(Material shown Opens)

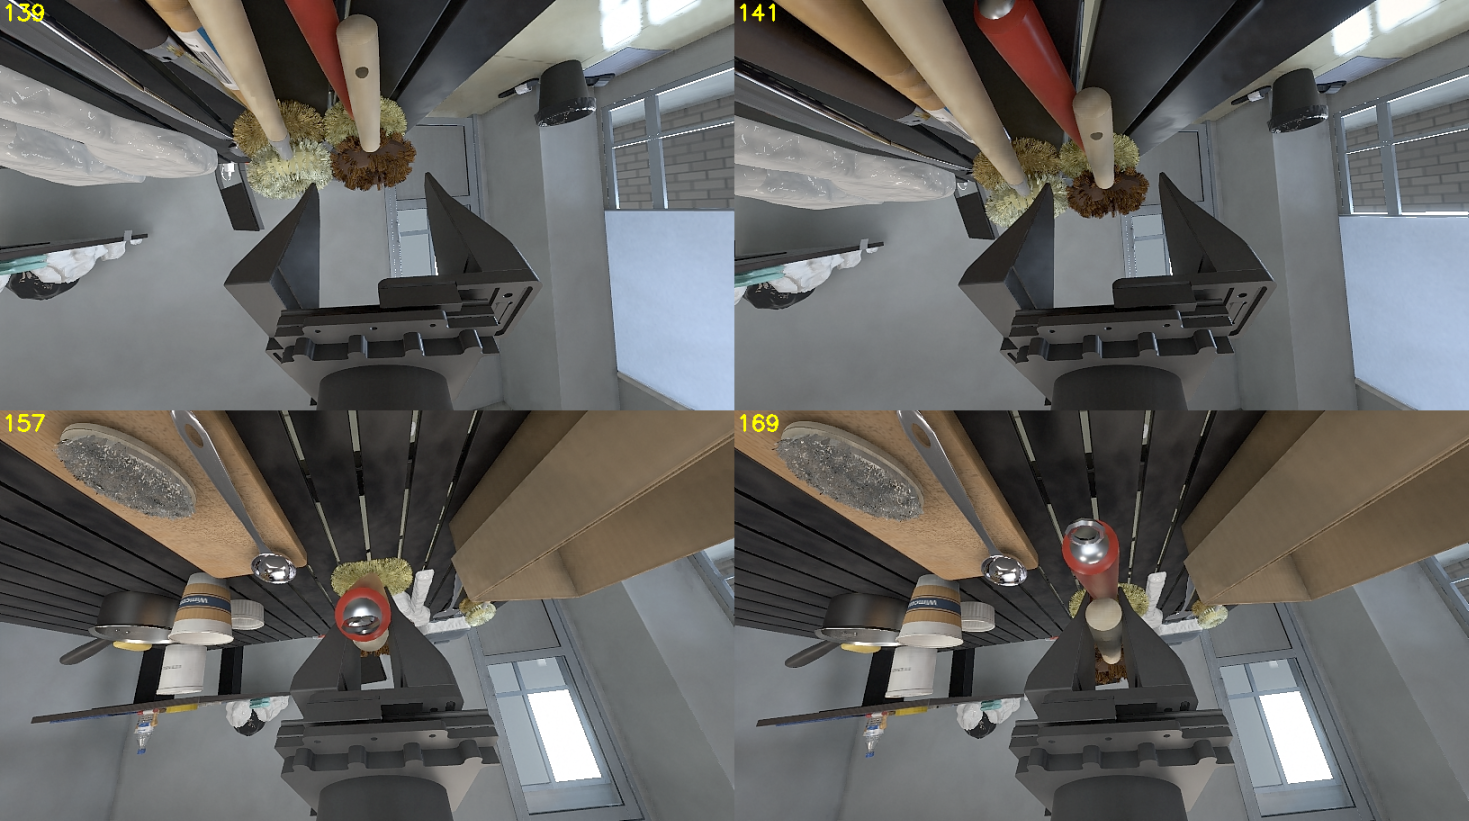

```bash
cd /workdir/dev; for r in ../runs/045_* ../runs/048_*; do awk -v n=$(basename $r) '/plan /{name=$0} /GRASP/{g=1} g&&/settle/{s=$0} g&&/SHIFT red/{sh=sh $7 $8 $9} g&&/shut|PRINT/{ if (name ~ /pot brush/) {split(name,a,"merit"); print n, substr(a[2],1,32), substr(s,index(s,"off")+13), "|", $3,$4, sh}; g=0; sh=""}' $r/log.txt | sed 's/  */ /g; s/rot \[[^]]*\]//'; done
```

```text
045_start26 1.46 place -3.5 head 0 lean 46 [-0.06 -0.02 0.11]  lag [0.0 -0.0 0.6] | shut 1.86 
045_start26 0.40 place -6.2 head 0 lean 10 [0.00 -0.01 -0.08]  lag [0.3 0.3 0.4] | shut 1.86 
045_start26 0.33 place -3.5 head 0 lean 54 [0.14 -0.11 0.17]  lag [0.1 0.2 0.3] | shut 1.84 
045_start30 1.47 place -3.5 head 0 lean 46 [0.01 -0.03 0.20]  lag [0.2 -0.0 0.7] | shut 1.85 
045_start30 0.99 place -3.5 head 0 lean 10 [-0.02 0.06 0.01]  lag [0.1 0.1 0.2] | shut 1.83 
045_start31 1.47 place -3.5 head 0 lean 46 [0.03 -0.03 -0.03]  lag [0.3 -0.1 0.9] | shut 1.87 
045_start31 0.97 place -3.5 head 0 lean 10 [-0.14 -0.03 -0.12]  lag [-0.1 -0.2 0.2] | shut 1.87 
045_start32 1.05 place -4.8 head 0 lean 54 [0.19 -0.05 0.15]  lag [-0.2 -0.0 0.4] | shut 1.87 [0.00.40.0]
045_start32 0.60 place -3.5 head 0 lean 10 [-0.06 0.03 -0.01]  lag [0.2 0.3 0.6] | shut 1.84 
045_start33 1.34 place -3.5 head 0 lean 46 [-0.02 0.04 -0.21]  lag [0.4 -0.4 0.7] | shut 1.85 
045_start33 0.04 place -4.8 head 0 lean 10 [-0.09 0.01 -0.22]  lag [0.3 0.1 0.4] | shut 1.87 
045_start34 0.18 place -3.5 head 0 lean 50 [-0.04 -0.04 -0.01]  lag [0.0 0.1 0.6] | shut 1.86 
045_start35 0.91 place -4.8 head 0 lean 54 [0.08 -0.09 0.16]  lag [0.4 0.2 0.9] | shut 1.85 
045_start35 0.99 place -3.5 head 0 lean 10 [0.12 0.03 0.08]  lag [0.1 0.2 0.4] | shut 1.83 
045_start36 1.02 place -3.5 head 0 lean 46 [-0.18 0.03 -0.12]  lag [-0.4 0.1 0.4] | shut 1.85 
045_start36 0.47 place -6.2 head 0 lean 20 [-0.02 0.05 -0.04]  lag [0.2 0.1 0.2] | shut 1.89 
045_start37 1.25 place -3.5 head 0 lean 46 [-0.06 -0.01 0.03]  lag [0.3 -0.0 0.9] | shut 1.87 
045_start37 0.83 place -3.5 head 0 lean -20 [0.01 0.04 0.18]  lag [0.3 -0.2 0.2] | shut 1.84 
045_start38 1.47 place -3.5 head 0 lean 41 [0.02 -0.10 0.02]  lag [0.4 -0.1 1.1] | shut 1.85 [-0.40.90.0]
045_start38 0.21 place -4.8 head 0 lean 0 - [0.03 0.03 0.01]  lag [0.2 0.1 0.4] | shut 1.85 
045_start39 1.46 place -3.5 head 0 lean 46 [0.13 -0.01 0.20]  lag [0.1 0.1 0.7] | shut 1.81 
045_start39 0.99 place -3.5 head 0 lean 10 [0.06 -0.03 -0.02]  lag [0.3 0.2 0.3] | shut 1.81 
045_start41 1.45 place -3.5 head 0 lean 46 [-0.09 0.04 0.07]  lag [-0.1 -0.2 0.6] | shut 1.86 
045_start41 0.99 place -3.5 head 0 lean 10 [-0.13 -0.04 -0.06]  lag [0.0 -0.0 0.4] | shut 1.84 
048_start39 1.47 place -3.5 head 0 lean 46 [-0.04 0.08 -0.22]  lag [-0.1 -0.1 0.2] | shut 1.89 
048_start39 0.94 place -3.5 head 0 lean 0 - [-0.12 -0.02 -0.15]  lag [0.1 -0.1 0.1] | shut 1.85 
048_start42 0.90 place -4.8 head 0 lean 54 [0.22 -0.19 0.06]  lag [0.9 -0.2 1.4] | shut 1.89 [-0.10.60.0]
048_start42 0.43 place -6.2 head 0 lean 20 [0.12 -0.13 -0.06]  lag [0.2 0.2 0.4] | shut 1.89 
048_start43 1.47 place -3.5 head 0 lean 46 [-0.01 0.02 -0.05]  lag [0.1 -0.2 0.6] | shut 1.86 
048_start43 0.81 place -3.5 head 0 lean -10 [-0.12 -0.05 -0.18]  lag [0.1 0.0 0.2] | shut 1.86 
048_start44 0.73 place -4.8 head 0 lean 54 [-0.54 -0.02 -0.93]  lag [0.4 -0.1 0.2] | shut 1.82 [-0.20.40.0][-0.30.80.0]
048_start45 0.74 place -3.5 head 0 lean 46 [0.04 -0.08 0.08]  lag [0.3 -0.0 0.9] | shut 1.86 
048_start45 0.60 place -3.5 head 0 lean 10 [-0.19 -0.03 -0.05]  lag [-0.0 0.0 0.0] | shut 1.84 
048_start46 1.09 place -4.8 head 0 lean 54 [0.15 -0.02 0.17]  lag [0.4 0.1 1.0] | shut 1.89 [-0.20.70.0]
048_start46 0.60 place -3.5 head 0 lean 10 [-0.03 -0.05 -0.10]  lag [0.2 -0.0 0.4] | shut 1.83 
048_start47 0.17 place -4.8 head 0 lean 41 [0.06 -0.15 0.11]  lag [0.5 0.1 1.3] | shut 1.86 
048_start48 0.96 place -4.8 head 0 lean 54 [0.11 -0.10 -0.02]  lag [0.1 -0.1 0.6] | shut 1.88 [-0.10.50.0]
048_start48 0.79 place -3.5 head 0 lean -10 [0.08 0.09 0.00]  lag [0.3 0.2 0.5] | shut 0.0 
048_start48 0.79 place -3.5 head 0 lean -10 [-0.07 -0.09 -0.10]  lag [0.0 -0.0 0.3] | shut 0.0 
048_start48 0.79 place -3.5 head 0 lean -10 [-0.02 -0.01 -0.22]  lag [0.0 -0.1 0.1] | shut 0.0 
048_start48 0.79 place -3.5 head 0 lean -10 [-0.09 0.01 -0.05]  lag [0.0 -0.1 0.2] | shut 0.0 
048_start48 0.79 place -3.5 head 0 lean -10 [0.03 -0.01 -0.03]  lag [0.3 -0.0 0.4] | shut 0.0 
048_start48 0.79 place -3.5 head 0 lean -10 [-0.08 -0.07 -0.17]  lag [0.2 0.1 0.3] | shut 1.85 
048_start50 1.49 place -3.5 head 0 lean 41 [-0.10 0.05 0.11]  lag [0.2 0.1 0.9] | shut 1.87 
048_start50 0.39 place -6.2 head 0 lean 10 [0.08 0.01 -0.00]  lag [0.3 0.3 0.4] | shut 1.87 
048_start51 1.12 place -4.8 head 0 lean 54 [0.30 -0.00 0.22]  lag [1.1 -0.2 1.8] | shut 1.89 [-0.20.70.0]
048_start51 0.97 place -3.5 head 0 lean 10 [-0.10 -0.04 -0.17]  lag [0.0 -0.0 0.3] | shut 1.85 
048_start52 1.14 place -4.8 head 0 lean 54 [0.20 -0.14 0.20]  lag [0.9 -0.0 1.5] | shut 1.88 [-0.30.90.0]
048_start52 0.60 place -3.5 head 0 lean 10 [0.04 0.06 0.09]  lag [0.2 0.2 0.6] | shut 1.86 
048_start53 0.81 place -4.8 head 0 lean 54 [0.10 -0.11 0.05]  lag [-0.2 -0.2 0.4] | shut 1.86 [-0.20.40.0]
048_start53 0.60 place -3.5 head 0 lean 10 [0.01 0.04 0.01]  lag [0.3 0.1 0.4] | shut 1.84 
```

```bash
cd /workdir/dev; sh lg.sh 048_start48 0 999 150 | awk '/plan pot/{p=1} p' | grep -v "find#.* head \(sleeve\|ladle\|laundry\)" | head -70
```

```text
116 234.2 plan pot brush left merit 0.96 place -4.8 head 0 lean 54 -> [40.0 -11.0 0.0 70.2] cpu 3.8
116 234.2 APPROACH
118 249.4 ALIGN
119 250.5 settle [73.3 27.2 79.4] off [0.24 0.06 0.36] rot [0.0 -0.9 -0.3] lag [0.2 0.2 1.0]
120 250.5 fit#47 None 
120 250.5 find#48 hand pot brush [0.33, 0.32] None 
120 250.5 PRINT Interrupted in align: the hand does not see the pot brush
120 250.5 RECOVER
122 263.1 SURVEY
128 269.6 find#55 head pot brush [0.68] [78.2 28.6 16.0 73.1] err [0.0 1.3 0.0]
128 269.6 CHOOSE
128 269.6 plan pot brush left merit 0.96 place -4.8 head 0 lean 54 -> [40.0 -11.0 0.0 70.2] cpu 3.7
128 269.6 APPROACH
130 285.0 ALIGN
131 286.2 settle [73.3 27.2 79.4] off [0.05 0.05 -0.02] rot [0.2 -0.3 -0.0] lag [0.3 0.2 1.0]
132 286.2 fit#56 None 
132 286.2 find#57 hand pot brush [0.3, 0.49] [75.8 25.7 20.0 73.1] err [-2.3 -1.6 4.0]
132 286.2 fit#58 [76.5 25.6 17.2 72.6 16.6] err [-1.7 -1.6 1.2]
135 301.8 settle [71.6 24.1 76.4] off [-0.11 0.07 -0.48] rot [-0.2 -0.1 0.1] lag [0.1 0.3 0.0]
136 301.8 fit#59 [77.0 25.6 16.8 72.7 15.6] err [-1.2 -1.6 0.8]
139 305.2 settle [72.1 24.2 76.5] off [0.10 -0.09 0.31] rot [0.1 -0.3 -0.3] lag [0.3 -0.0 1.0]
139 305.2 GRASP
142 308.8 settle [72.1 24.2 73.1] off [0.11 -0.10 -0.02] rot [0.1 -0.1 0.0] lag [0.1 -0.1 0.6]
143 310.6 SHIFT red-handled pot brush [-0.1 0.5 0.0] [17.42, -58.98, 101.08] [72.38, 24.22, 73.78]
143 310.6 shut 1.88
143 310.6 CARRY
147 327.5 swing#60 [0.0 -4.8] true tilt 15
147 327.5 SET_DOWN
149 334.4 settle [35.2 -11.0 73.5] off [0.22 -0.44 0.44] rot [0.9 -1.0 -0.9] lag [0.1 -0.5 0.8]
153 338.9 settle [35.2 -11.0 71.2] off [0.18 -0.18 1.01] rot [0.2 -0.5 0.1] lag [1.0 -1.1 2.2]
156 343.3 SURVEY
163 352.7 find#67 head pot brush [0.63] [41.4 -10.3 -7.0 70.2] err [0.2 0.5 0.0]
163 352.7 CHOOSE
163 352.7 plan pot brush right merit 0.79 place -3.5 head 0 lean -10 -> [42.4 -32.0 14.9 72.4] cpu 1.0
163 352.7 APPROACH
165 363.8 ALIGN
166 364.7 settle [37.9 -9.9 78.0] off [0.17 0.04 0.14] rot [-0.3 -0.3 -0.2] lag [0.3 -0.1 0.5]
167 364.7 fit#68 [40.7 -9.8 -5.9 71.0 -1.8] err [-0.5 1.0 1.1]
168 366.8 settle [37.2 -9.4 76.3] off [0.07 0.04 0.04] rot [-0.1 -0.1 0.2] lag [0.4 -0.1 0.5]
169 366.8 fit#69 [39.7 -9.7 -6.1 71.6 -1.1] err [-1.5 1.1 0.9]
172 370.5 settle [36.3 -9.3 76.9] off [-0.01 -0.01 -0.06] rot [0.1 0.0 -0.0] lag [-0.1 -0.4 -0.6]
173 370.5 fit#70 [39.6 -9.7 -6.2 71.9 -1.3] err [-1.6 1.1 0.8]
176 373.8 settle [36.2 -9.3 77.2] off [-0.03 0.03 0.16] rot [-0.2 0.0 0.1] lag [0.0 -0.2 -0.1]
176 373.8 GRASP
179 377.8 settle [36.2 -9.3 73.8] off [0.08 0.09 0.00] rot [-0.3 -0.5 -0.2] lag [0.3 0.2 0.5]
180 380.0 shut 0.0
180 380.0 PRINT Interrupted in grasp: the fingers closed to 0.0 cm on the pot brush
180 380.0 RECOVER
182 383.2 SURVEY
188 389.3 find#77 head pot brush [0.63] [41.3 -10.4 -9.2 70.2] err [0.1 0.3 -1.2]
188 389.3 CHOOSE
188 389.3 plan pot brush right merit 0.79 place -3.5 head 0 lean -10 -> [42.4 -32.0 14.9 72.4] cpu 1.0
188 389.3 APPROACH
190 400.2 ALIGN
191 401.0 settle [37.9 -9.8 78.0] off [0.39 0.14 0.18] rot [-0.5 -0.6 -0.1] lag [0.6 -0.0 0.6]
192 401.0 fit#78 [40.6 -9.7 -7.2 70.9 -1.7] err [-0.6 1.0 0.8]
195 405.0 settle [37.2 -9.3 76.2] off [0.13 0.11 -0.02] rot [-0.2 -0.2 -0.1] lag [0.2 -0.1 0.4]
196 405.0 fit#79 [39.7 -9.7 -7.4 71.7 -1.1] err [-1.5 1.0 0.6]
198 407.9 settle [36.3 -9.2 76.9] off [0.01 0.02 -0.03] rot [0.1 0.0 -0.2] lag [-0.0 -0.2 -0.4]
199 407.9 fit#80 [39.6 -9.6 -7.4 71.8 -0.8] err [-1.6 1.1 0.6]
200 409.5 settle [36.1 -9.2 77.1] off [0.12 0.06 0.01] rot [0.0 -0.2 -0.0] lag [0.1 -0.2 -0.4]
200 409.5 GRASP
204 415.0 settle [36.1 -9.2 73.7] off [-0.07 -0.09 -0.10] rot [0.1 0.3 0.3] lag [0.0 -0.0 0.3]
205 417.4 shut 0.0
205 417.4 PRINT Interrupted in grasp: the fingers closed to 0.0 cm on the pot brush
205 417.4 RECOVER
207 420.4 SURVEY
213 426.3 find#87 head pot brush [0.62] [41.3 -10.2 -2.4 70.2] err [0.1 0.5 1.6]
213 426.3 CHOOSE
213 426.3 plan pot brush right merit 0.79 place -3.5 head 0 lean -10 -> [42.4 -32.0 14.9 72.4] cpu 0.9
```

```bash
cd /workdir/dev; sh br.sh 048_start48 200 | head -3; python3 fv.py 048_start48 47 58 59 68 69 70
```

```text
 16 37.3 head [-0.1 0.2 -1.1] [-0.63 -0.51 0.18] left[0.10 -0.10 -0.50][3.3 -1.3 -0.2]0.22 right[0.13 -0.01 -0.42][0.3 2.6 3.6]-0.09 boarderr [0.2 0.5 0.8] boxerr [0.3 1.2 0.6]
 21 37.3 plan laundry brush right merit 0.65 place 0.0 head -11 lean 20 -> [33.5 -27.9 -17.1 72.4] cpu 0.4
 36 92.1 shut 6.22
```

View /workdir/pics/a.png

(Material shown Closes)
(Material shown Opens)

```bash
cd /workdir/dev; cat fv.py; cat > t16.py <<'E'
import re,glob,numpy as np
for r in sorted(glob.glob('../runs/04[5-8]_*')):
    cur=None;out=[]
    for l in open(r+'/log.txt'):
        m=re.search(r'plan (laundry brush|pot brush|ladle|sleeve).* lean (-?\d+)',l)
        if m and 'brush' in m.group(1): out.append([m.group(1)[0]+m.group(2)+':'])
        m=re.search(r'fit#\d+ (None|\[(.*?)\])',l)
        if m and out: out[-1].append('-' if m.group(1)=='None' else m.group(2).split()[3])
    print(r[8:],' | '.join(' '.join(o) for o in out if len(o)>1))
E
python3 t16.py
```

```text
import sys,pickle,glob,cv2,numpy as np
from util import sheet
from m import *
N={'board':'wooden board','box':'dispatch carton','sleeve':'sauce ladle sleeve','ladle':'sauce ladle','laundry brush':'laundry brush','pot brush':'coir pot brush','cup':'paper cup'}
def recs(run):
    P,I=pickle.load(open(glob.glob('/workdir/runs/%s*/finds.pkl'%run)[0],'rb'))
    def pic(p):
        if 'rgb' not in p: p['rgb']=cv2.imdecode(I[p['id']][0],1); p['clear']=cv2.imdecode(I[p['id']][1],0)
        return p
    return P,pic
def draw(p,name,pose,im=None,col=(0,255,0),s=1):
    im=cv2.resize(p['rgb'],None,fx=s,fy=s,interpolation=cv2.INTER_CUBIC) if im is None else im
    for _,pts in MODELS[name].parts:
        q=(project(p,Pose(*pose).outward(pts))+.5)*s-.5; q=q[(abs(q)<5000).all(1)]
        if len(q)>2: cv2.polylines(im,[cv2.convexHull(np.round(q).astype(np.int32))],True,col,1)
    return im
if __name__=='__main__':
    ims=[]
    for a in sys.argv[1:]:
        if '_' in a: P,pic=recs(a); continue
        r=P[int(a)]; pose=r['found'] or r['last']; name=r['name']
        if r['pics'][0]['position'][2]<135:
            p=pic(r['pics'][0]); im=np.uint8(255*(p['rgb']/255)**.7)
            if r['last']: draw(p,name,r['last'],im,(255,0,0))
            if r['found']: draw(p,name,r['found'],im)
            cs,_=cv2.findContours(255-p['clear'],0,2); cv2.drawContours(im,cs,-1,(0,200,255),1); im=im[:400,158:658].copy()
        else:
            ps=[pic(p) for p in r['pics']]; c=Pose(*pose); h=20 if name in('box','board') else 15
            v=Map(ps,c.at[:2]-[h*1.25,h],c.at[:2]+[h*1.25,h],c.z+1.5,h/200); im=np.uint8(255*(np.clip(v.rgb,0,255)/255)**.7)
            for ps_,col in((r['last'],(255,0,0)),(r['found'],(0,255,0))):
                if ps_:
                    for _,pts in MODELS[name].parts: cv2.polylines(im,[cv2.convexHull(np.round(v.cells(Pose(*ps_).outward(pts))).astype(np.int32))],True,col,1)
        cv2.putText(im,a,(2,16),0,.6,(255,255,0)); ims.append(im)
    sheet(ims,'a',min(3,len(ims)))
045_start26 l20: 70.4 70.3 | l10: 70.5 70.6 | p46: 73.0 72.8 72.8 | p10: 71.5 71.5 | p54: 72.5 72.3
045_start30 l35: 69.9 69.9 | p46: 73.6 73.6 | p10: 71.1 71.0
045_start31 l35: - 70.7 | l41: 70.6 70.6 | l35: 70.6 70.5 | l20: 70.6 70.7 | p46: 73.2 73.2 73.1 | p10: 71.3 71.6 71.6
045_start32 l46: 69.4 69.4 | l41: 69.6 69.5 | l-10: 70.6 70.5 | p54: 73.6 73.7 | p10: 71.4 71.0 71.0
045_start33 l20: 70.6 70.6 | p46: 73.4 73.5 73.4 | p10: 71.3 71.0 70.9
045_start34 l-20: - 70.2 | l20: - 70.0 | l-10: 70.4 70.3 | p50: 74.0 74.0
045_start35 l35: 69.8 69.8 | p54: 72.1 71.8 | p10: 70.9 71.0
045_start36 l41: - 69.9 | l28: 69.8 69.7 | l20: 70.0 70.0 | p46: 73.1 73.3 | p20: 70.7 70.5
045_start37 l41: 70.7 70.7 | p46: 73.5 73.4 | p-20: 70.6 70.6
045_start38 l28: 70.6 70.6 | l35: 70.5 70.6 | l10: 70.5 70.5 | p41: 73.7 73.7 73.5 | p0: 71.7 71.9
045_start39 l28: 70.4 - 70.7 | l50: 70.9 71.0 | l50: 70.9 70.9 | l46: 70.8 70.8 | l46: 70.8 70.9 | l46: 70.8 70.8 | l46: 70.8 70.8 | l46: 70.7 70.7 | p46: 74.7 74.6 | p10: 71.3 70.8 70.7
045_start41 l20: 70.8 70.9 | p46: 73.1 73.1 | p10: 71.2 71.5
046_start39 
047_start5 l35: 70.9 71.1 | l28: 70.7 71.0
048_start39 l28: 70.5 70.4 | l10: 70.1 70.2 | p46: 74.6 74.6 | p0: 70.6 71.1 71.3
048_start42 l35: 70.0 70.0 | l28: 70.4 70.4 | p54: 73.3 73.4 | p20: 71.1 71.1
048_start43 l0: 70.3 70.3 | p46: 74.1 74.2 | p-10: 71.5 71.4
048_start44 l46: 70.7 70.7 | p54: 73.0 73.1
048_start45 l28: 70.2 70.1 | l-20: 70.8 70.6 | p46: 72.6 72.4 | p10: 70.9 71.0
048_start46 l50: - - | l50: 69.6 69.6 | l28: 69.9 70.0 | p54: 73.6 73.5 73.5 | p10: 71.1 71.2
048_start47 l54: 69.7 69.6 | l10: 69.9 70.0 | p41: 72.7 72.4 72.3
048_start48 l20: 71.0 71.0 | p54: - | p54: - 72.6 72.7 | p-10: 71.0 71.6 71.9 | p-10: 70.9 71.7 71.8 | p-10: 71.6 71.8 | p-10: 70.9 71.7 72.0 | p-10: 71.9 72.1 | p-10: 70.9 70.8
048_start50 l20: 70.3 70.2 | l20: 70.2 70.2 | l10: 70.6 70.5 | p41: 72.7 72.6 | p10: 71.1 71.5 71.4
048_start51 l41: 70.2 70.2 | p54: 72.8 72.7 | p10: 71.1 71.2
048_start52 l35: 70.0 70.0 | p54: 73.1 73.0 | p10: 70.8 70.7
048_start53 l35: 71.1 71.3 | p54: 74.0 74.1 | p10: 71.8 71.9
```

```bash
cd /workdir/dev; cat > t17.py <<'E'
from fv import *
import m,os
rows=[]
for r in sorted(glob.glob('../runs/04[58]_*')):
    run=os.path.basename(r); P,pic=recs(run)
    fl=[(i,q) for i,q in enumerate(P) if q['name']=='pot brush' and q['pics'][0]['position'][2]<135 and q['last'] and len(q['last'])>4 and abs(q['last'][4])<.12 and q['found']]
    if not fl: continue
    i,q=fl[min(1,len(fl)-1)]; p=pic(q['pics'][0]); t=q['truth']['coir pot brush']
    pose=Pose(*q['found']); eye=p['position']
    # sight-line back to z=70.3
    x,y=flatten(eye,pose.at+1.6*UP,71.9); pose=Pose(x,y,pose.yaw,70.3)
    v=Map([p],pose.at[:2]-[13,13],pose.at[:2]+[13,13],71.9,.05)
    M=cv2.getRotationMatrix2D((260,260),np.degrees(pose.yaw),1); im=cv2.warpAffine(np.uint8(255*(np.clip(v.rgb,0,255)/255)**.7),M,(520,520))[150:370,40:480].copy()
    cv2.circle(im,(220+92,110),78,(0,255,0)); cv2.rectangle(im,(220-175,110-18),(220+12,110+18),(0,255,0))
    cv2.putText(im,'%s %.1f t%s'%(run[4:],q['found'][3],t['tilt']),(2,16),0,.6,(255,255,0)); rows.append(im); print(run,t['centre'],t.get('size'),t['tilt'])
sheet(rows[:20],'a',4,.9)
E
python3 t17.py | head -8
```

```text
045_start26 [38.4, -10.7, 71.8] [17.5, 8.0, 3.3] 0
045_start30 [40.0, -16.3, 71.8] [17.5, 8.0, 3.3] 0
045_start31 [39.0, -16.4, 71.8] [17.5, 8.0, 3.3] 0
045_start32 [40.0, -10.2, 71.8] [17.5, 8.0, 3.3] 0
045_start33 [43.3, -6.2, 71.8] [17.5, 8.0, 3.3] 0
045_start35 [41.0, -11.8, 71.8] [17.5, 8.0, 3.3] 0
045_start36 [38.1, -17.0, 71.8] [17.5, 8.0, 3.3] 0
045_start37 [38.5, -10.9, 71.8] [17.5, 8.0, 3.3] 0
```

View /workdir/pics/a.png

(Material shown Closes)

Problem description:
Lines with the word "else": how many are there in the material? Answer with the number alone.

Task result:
4